John Quincy Adams’s mother lived to be seventy-four; but he had not outgrown his sense of personal dependence upon her, when she was taken away. “My mother was an angel upon earth,” he wrote. “She was the real personification of female virtue, of piety, of charity, of ever-active and never-intermitting benevolence. O God! could she have been spared yet a little longer!” “I have enjoyed but for short seasons, and at long, distant intervals, the happiness of her society, yet she has been to me more than a mother. She has been a spirit from above watching over me for good, and contributing, by my mere consciousness of her existence, to the comfort of my life. That consciousness has gone, and without her the world feels to me like a solitude.” When President Nott, of Union College, was more than ninety years old, and had been for half a century a college president, as strength and sense failed him in his dying hours, the memory of his mother’s love was fresh and potent, and he could be hushed to needed sleep by patting him gently on the shoulder, and singing to him the familiar lullabies of long ago, after the fashion of that mother, who he fancied was still at hand to care for him.

Lord Macaulay has been called a cold-hearted man, but he was never unmindful of the unique preciousness of a mother’s love. He it was who said: “In after life you may have friends, fond, dear, kind friends, but never will you have again the inexpressible love and gentleness lavished upon you which a mother bestows. Often do I sigh, in my struggles with the hard, uncaring world, for the sweet deep security I felt when, of an evening, nestling in her bosom, I listened to some quiet tale, suitable to my age, read in her untiring voice. Never can I forget her sweet glances cast upon me when I appeared asleep; never, her kiss of peace at night. Years have passed since we laid her beside my father in the old churchyard, yet still her voice whispers from the grave and her eye watches over me as I visit spots long since hallowed to the memory of my mother.”

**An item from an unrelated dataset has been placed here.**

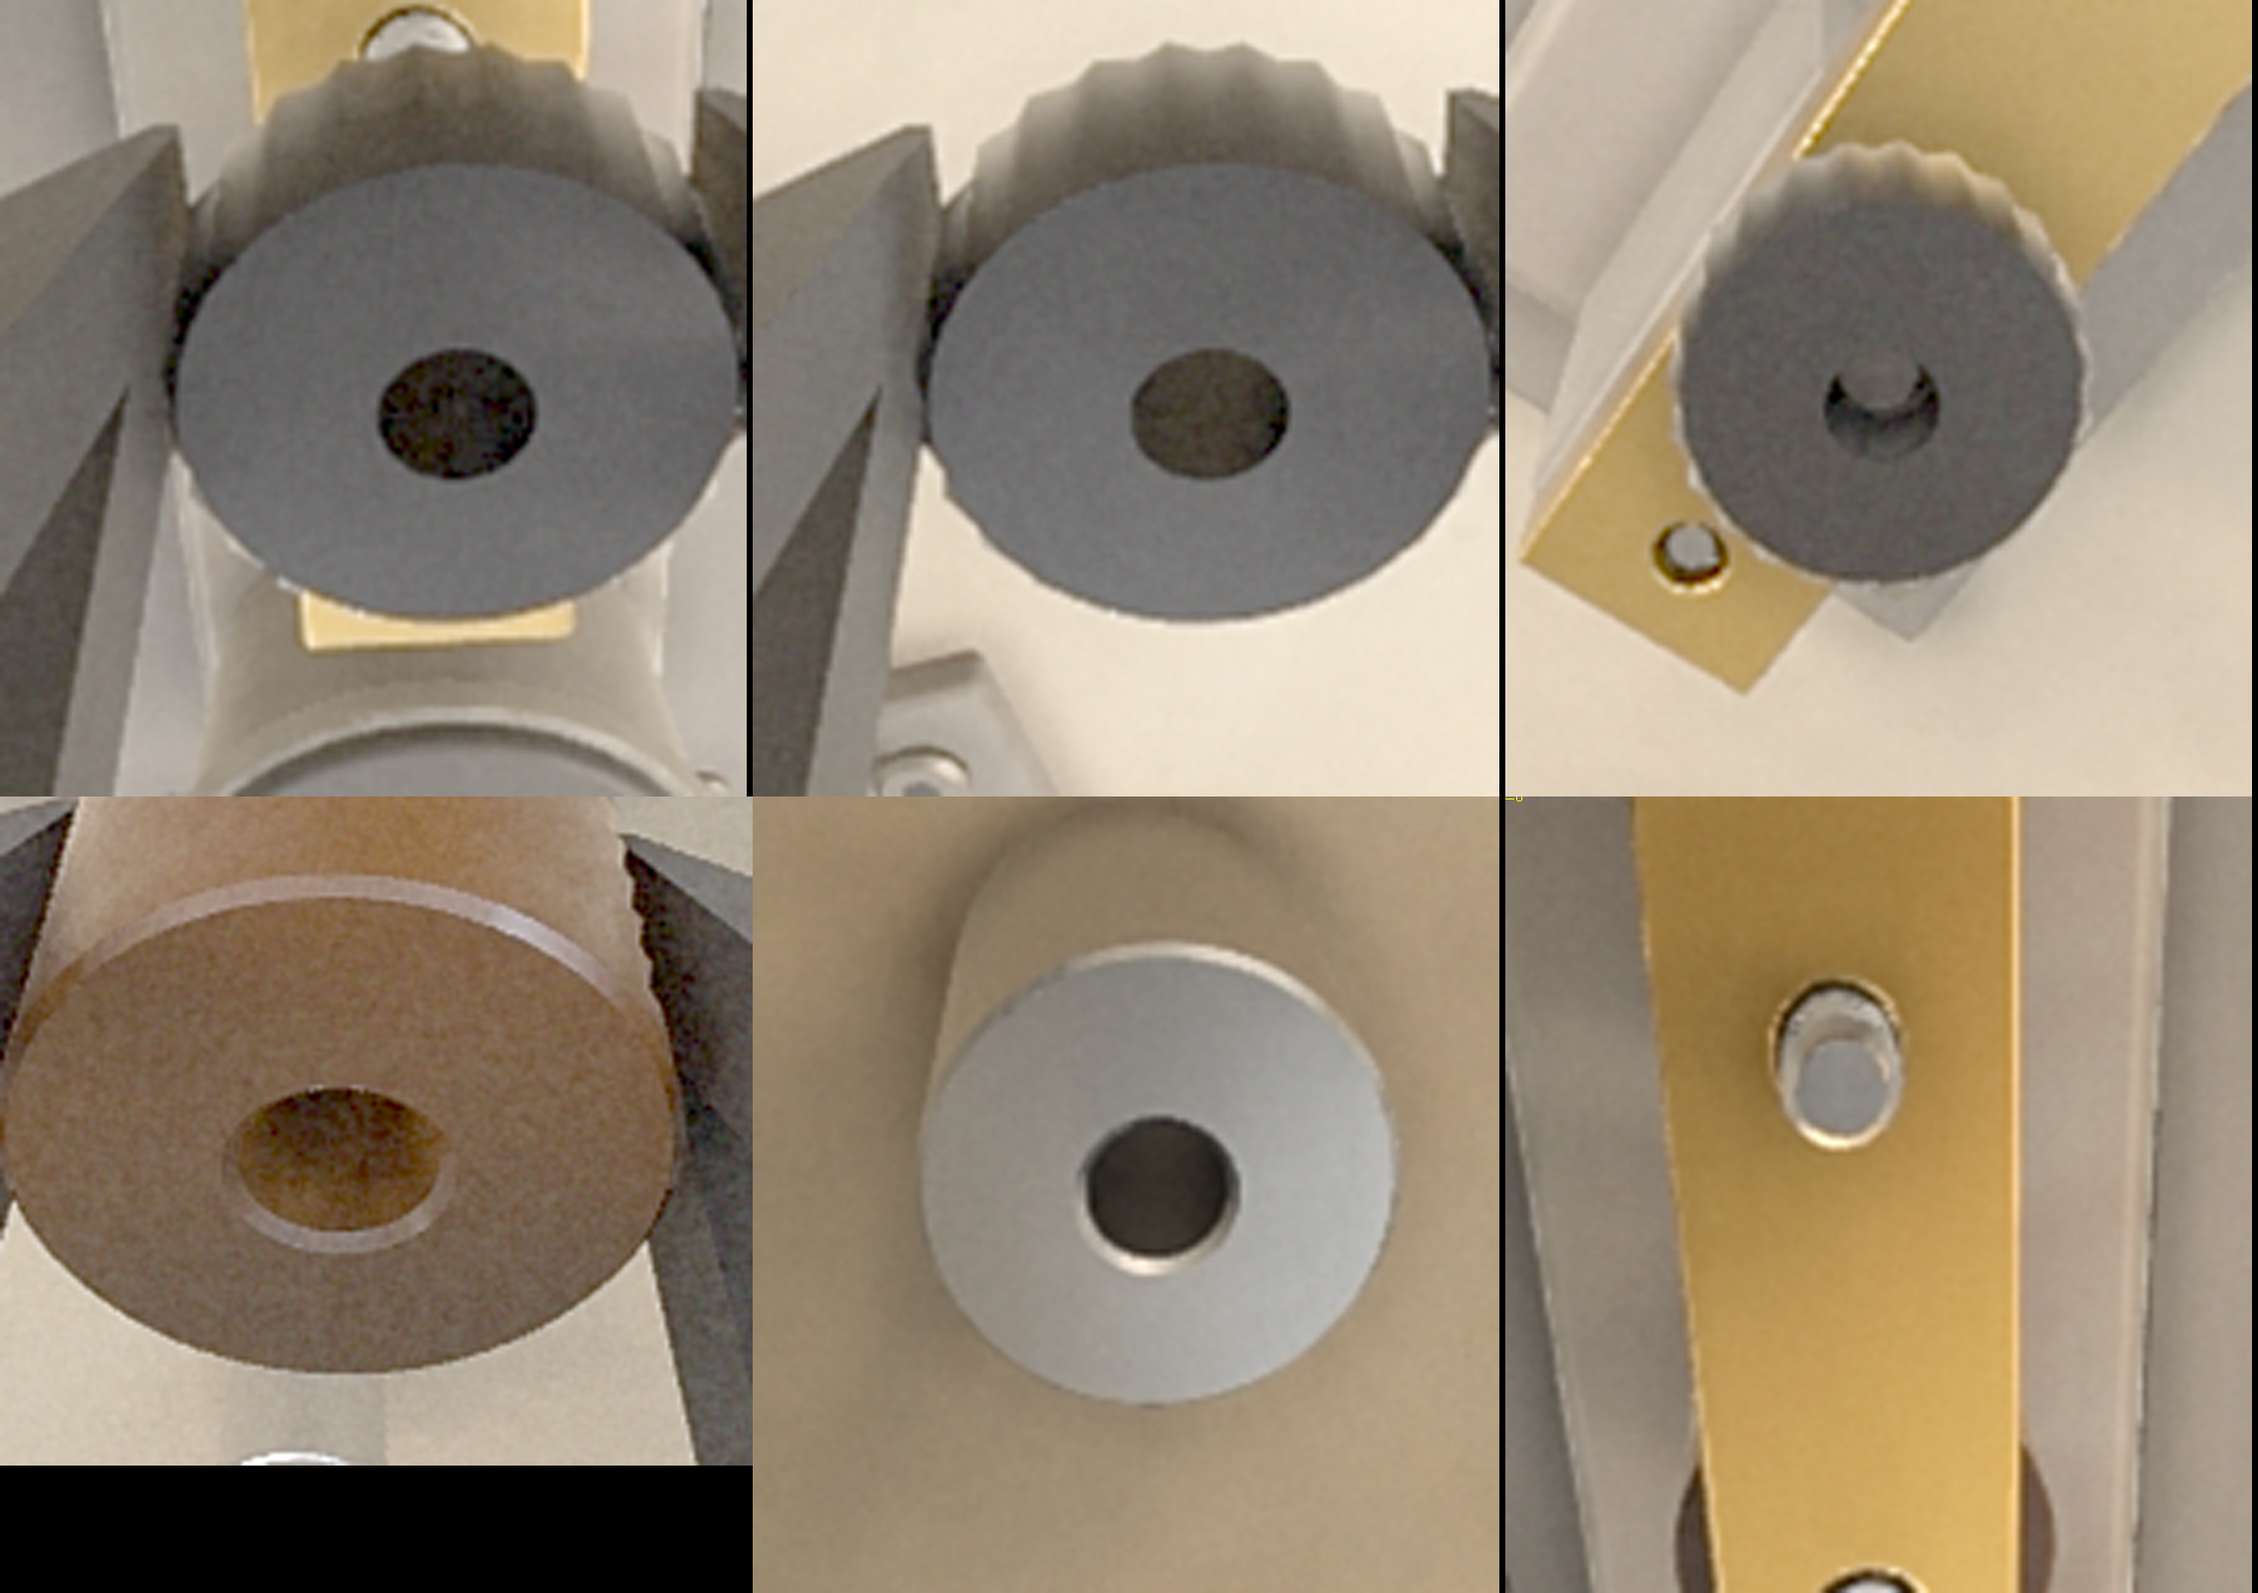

Napoleon Bonaparte, with all his self-reliance and personal independence of character, never ceased to look up to his mother with a reverent affection, and he was accustomed to say that he owed all that he was, and all that he had, to her character and loving ministry. “Ah, what a woman! where shall we look for her equal?” he said of her. “She watched over us with a solicitude unexampled. Every low sentiment, every ungenerous affection, was discouraged and discarded. She suffered nothing but that which was grand and elevated to take root in our youthful understandings.... Losses, privations, fatigue, had no effect on her. She endured all, braved all. She had the energy of a man combined with the gentleness and delicacy of a woman.”

When all else seemed lost to him, as he lay a lonely prisoner on the shores of St. Helena, Napoleon was sure of one thing. “My mother loves me,” he said; and the thought of his mother’s love was a comfort to him then. He who had felt able to rule a world unaided, was not above a sense of grateful dependence on a love like that. “My opinion is,” he said, “that the future good or bad conduct of a child depends entirely upon its mother.”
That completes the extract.